The results of the test set for Exp.1. The figure shows the accuracy of 9 subjects and the average accuracy of them.

Figure 4

The results of the test set for Exp.2.

We can see from the figures that the performance results on the test data show a trend that is very similar to that of the performance results during the cross-validation phase.

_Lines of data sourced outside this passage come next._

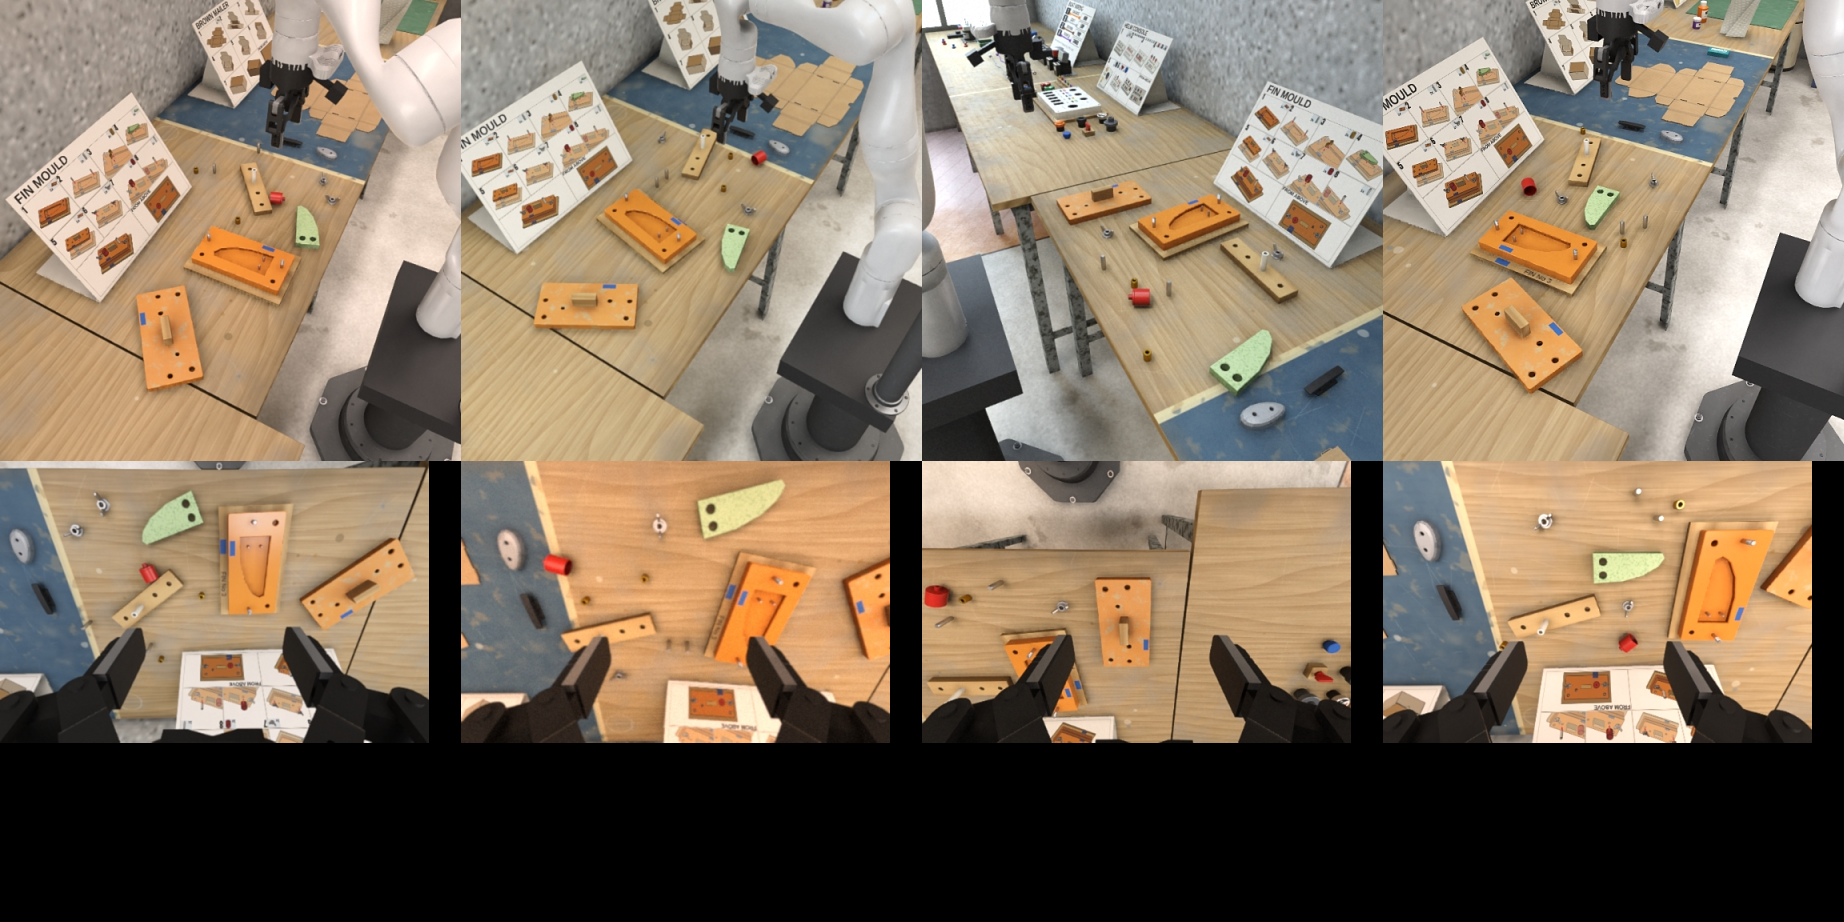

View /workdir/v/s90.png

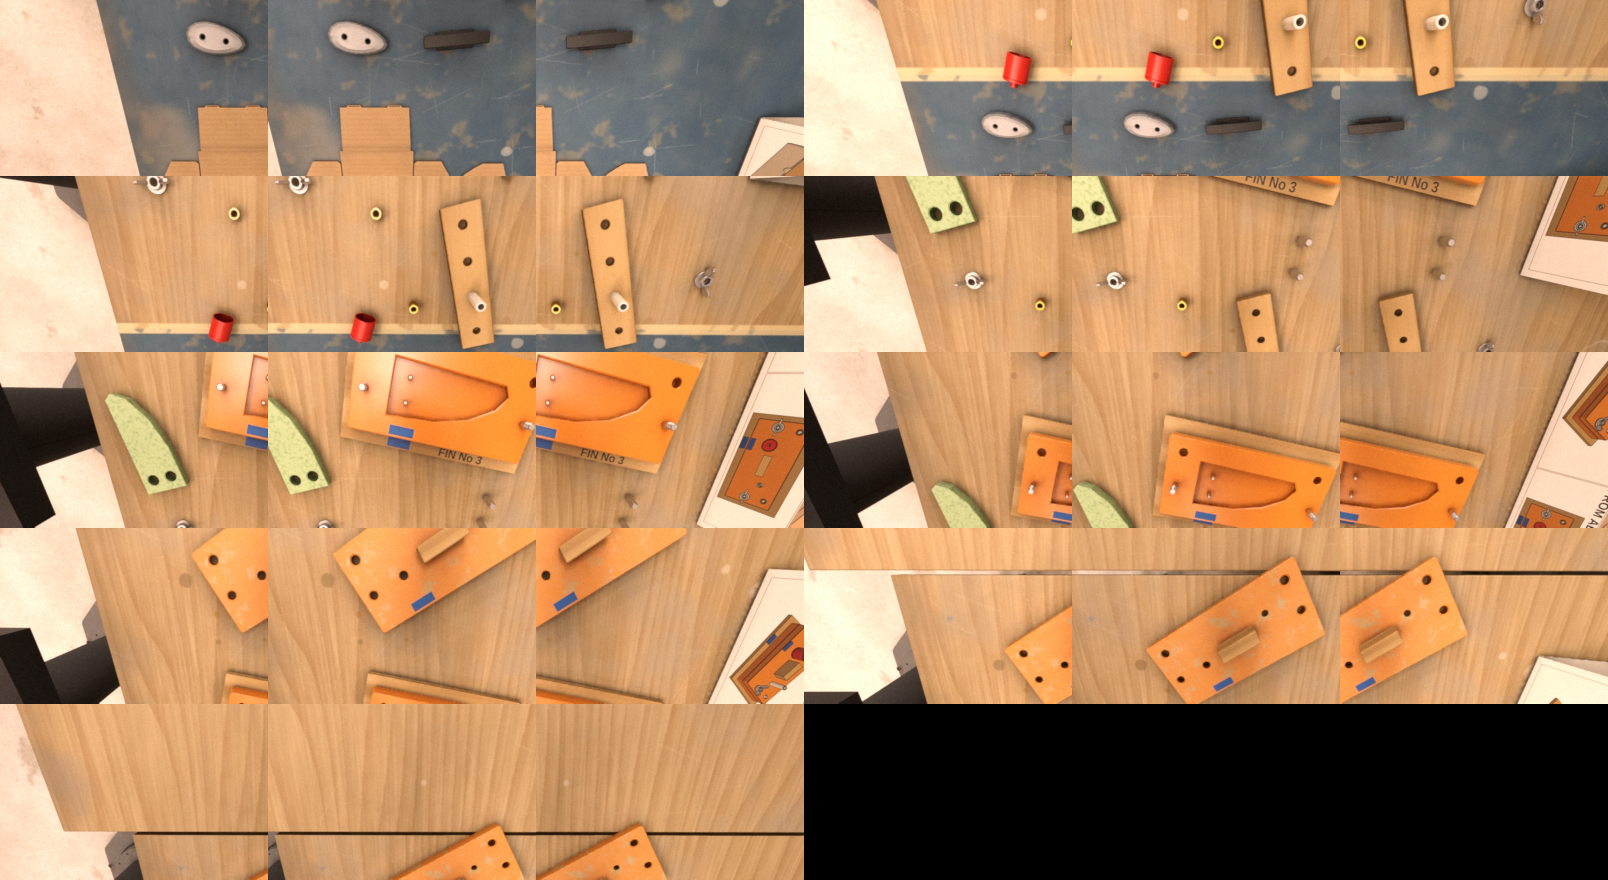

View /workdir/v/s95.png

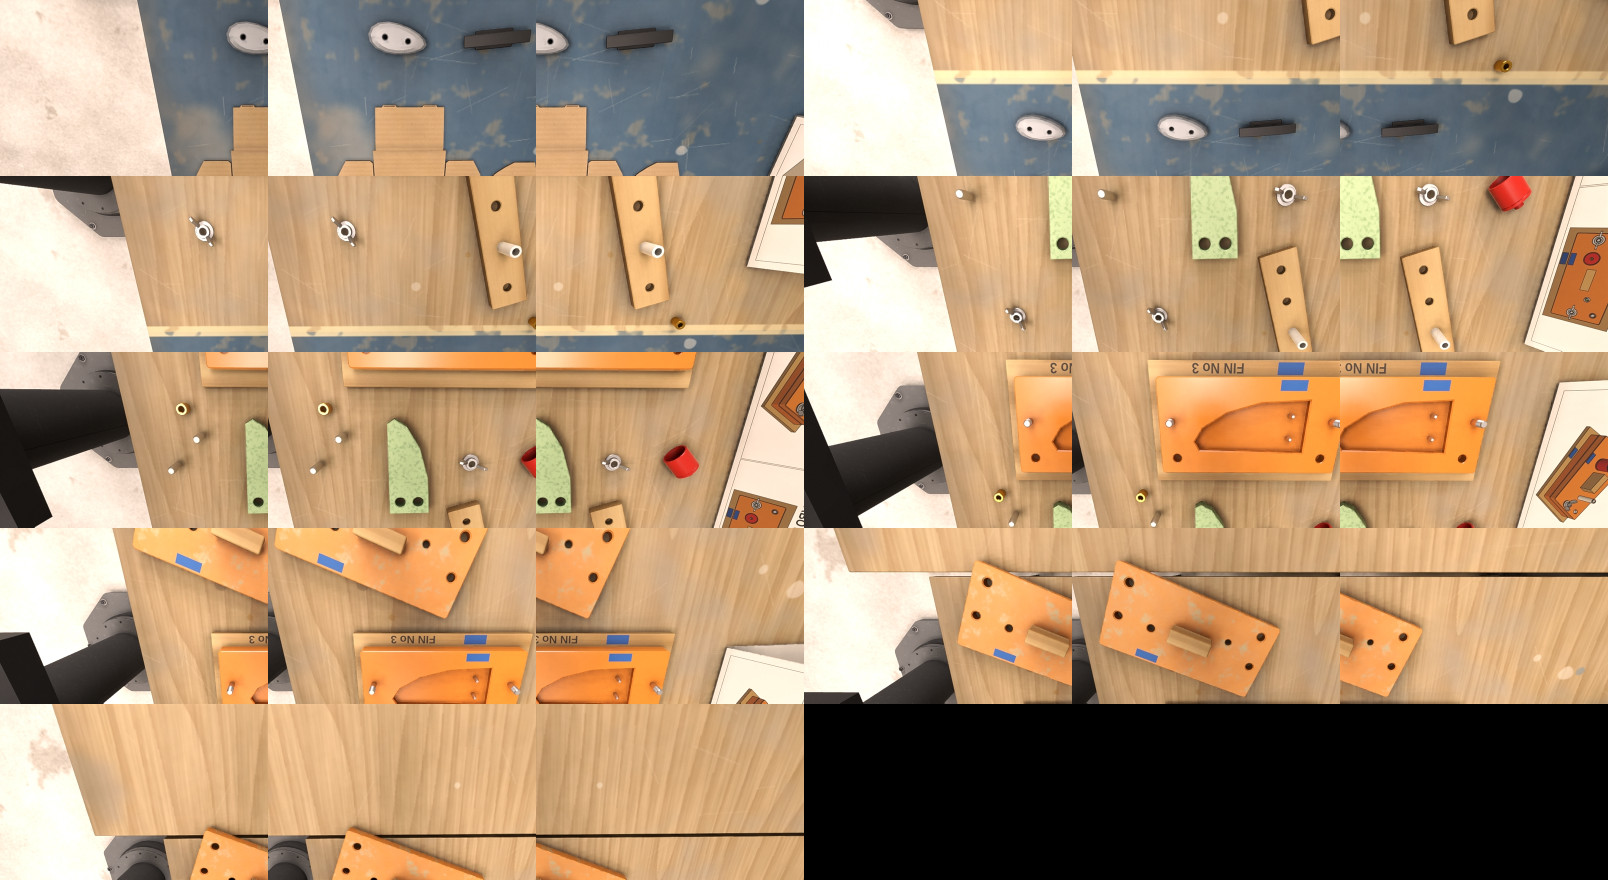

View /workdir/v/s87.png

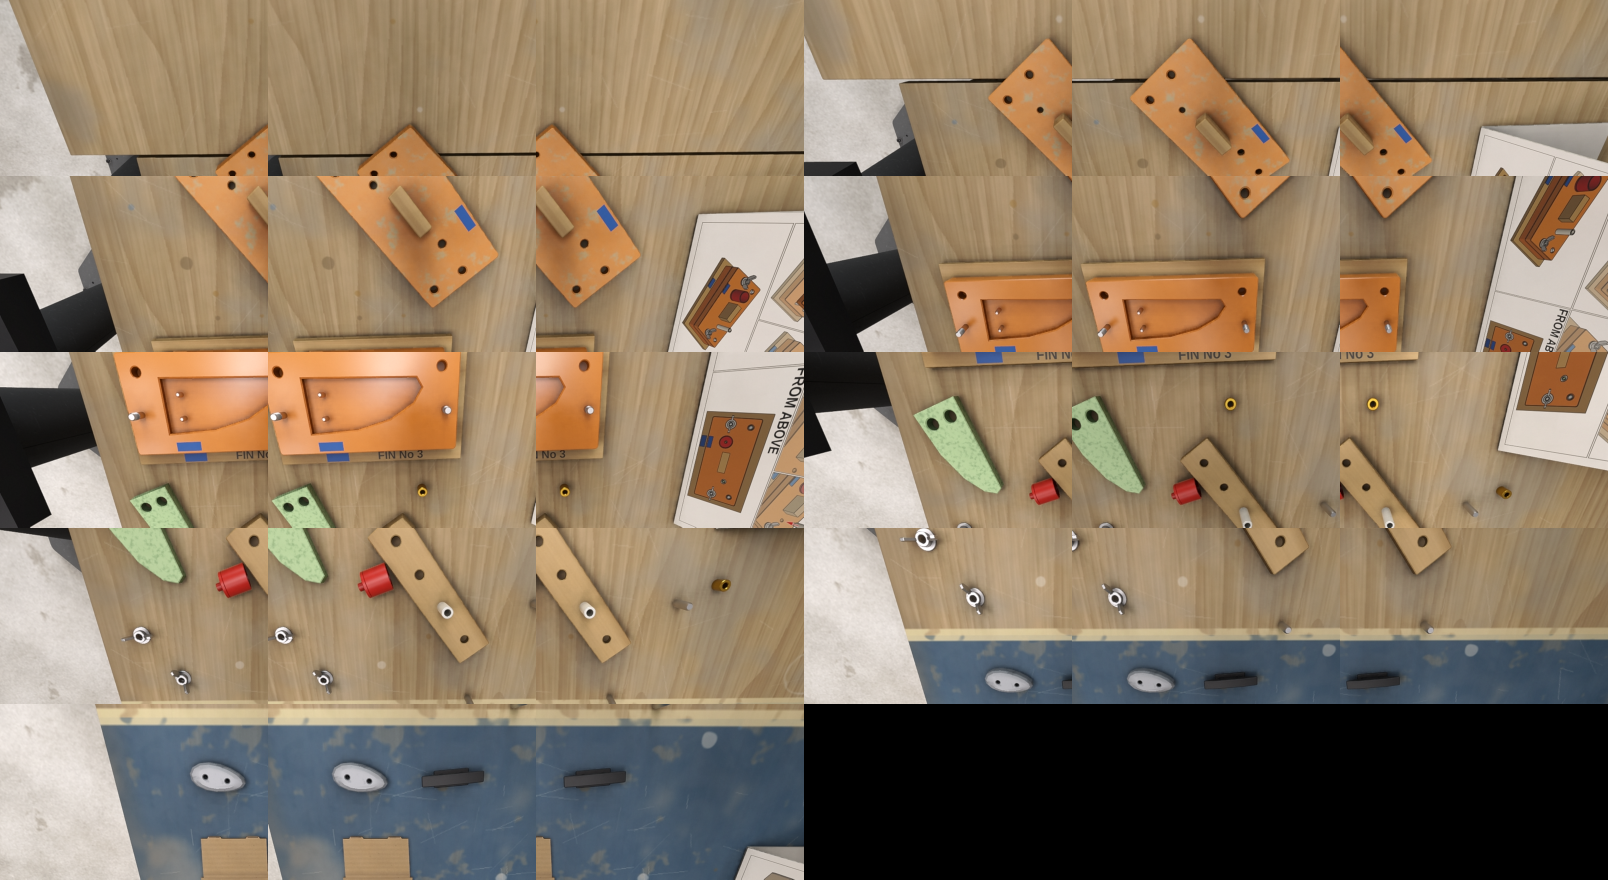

In addition, we studied the influence of different feature dimensions on the effects of these methods. Figure 5 shows recognition accuracy of all the methods on different number of dimensions under three subjects in Exp.2. The results in the figure are shown by the average accuracy of 5-fold cross-validation. We can see from the figure that the overall trend of various methods rises slightly with the increase of the dimension and finally tends to be flat. Combining the curve results of the three subjects, the accuracy of the B2DDLPP method is the highest, followed by 2DDLPP. The results of DLPP and 2DLDA are not much different, and the worst is the LDA method. Different methods have different extraction capabilities for spatial information and structural information and the effect of this extraction determines the final accuracy. The results also show that B2DDLPP can achieve a high accuracy rate in the case of low feature dimensions, which can greatly help reduce the complexity of data and extract effective features.

Figure 5

Five-fold cross-validation performance on different number of dimensions on Exp.2: (a) the accuracy of different dimensions in subj.1; (b) the accuracy of different dimensions in subj.2; (c) the accuracy of different dimensions in subj.3.

4. Conclusions

In this paper, we propose a B2DDLPP algorithm. By adding the matrix-variate Gaussian model and a bilinear structure, B2DDLPP decomposes the within-class covariance matrix and the between-class scatter matrix to obtain the optimal projection matrix. As a matrix-based method, B2DDLPP is more effective for extracting spatial information than vector-based methods. At the same time, the bilinear structure further enhances this effect.

In order to fully verify the effectiveness of the algorithm, we apply the B2DDLPP algorithm to three EEG data sets in this paper. The results show that B2DDLPP has a higher feature extraction performance compared to other methods.